Show answer Connection draining allows in-flight requests to complete before removing a backend from the pool. Without it, active connections are terminated mid-request, causing errors. In HAProxy, set server state to drain. In Kubernetes, the terminationGracePeriodSeconds and preStop hooks serve this purpose. Typical drain timeout: 30-60 seconds.

Remember: LB distributes for availability+performance. Key: algorithm + L4 vs L7.

Example: HAProxy, nginx (open-source). Cloud: AWS ALB/NLB, GCP LB.

5. What are the trade-offs of different session persistence methods?

Show answer Cookie-based: most reliable, works through NAT, but requires L7 and adds cookie overhead.
IP-hash: no cookie needed, but clients behind NAT share the same backend, causing imbalance.
URL parameter: application-specific, adds complexity.
No persistence: best for stateless services — simplest, most even distribution. Always prefer stateless architectures when possible to avoid persistence complexity entirely.

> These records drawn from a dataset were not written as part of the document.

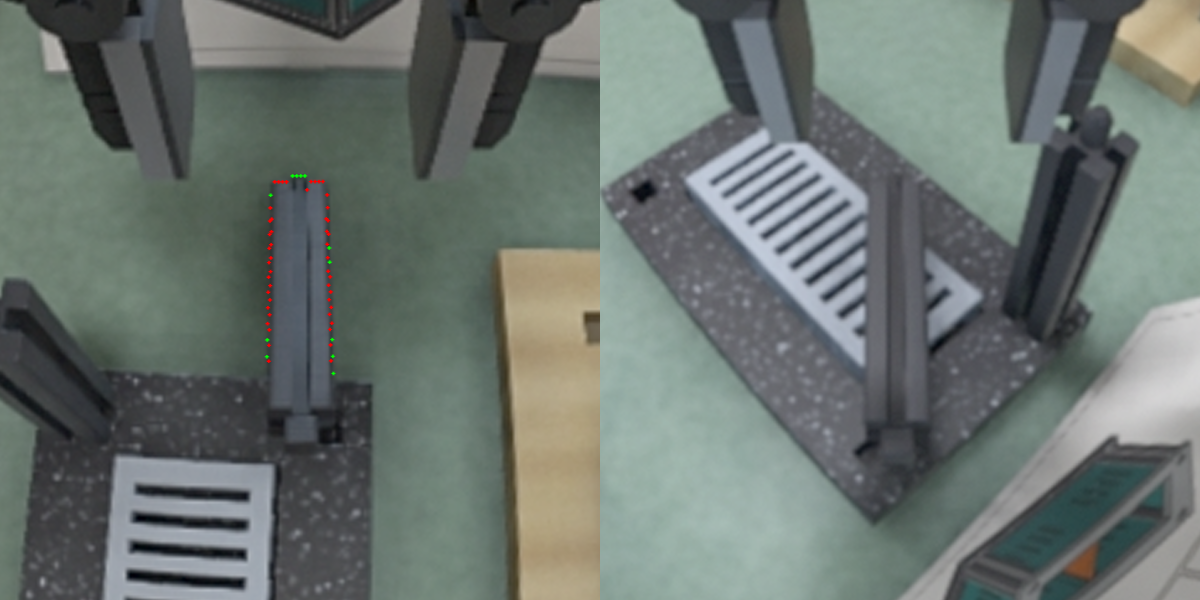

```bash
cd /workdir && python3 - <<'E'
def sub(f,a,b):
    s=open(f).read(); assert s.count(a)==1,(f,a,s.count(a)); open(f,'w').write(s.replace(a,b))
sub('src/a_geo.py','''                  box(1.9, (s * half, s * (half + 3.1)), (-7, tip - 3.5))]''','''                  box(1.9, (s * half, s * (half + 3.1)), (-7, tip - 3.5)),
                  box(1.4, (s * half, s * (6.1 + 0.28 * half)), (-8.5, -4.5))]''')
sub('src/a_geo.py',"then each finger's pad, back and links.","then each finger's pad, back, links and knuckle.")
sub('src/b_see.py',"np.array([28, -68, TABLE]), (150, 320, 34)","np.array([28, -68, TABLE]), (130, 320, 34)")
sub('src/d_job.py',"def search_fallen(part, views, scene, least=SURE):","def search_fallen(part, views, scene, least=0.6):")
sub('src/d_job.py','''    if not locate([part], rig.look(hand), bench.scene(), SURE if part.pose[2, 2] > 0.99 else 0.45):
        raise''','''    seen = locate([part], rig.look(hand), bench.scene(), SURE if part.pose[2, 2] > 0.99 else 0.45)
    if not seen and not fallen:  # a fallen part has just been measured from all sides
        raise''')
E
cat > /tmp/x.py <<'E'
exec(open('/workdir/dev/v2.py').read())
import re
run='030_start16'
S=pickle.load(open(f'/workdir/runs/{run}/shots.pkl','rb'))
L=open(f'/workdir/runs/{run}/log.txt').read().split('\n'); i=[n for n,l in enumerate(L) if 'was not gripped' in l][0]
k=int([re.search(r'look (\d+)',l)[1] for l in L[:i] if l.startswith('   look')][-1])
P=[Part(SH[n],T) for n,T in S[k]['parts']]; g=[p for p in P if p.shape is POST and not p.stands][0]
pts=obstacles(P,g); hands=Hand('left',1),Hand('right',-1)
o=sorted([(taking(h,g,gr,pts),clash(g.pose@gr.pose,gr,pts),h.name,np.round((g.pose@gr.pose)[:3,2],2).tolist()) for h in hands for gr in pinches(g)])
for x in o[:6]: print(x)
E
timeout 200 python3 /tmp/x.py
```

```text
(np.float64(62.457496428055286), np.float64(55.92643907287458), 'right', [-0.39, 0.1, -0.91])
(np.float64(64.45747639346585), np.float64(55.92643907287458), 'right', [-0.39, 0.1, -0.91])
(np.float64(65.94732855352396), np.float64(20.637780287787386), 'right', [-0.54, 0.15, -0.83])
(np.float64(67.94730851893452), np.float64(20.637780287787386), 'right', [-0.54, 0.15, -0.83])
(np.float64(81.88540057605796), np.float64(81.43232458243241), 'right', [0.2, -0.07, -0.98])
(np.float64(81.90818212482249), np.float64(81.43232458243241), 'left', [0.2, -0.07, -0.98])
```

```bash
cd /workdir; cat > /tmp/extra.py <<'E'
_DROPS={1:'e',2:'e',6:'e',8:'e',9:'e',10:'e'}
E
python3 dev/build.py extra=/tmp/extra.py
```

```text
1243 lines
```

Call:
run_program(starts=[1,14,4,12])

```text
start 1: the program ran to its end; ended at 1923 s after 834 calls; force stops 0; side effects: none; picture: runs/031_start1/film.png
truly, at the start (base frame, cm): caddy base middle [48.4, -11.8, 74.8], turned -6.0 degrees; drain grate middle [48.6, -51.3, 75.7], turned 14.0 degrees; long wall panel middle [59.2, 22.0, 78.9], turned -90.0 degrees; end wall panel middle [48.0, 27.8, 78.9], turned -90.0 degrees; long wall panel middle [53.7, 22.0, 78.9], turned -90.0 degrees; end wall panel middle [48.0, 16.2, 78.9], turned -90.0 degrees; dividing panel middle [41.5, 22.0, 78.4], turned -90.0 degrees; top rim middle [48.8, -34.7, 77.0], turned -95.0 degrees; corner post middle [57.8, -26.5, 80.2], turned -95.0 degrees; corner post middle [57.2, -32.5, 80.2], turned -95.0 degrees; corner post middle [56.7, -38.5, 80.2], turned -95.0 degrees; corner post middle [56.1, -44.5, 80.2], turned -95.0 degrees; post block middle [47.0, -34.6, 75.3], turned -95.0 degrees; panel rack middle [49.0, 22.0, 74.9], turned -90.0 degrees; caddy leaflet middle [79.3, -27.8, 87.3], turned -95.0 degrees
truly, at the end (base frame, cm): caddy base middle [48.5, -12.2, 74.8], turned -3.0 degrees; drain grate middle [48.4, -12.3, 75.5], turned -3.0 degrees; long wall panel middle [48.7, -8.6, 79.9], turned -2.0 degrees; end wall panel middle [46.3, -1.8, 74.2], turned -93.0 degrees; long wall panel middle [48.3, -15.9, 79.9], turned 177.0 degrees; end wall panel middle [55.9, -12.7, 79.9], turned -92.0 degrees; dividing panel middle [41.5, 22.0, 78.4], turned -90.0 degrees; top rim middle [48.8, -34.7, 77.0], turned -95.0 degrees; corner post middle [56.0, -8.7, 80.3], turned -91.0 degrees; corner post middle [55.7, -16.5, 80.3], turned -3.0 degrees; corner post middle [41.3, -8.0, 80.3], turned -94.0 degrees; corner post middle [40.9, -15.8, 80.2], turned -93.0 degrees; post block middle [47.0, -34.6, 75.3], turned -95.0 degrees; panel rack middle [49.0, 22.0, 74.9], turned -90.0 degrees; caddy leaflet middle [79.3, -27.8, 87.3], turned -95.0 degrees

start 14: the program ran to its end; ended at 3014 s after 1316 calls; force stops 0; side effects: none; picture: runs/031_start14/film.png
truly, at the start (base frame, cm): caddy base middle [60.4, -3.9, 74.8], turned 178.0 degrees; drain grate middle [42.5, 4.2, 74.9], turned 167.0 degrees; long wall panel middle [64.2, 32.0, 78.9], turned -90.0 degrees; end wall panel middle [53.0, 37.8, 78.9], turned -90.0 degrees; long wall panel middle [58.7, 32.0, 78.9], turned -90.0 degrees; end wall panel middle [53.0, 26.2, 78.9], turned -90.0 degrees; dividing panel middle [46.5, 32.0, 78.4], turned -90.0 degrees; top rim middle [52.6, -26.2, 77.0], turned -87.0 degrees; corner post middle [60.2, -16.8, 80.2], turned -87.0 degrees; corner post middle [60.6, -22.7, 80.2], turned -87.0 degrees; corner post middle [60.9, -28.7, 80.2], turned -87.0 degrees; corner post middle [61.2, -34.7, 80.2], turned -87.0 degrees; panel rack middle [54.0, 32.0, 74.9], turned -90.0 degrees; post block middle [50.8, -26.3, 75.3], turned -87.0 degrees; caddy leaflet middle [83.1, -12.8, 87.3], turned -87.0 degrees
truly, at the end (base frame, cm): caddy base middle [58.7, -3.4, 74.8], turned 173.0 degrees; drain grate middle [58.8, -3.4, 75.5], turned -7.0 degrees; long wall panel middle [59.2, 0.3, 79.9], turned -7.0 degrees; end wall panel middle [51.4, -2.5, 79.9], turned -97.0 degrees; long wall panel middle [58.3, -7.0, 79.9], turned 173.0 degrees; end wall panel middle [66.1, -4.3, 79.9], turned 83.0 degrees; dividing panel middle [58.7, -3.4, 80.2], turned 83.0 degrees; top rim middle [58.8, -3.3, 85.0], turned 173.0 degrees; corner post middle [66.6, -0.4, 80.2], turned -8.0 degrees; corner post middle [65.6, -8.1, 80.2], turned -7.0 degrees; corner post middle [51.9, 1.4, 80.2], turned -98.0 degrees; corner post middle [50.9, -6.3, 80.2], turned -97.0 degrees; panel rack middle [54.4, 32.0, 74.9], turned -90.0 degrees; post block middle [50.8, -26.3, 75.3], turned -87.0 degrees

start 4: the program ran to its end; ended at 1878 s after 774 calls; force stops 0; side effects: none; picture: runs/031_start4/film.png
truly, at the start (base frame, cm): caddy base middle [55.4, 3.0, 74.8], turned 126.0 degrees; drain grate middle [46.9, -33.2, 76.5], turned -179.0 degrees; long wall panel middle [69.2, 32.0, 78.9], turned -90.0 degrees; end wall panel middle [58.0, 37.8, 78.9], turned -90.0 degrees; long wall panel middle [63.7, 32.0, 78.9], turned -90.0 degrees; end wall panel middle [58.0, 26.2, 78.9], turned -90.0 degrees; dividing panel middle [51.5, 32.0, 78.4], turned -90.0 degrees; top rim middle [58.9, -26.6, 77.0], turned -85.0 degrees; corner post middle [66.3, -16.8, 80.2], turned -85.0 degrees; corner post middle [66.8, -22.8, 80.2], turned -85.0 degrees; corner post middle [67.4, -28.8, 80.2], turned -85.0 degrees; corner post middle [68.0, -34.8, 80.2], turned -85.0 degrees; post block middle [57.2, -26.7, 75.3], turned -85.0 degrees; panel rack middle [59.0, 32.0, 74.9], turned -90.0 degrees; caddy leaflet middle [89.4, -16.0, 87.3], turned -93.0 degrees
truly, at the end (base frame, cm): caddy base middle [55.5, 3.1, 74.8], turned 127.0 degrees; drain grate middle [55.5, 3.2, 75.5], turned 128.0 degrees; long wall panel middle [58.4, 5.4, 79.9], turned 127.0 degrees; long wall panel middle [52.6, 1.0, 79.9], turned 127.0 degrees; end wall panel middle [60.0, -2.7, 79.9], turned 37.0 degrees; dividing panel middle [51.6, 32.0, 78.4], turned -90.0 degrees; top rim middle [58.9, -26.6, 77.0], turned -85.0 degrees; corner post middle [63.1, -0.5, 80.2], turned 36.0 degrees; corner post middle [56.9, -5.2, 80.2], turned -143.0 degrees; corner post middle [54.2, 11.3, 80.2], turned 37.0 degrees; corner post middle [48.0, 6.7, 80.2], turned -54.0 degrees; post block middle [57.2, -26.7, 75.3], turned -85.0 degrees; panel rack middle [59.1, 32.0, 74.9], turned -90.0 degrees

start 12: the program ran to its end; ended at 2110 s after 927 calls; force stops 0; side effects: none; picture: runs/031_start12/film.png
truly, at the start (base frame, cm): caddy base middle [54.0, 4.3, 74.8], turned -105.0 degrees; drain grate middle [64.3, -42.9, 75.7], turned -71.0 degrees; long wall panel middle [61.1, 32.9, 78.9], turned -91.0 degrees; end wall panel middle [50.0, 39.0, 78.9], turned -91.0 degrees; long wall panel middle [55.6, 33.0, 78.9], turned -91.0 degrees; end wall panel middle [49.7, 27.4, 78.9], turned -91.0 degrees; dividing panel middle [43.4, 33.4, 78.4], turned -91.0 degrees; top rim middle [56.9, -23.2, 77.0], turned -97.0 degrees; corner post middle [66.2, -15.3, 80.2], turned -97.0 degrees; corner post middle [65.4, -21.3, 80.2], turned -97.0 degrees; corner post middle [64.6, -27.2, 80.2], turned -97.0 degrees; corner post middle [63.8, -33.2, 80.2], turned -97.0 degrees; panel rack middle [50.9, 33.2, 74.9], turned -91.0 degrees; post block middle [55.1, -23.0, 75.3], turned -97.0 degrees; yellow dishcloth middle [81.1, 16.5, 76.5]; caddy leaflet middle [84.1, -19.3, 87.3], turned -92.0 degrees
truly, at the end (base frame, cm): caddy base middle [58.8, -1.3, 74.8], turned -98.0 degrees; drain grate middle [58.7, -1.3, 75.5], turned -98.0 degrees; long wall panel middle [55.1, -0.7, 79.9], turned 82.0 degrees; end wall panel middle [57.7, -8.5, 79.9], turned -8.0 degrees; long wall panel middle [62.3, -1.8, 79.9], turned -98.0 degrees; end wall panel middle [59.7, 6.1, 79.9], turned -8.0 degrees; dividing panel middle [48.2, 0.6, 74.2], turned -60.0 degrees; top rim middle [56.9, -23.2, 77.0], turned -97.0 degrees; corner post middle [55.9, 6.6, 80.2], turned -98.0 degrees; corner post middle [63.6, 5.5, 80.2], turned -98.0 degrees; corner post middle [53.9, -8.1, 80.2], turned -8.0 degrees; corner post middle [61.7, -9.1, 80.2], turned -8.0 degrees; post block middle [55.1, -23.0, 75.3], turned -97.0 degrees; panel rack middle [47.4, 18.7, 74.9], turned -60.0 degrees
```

Remember: Sticky sessions pin client→server. Breaks LB but needed for stateful apps.

6. What problem does the PROXY protocol solve and how does it work?

Show answer When a Layer 4 proxy terminates TCP, the backend loses the real client IP. PROXY protocol prepends a one-line header (v1 text or v2 binary) with client IP/port before the first data byte. Both proxy and backend must enable it — a mismatch breaks the connection.

Remember: LB distributes for availability+performance. Key: algorithm + L4 vs L7.

Example: HAProxy, nginx (open-source). Cloud: AWS ALB/NLB, GCP LB.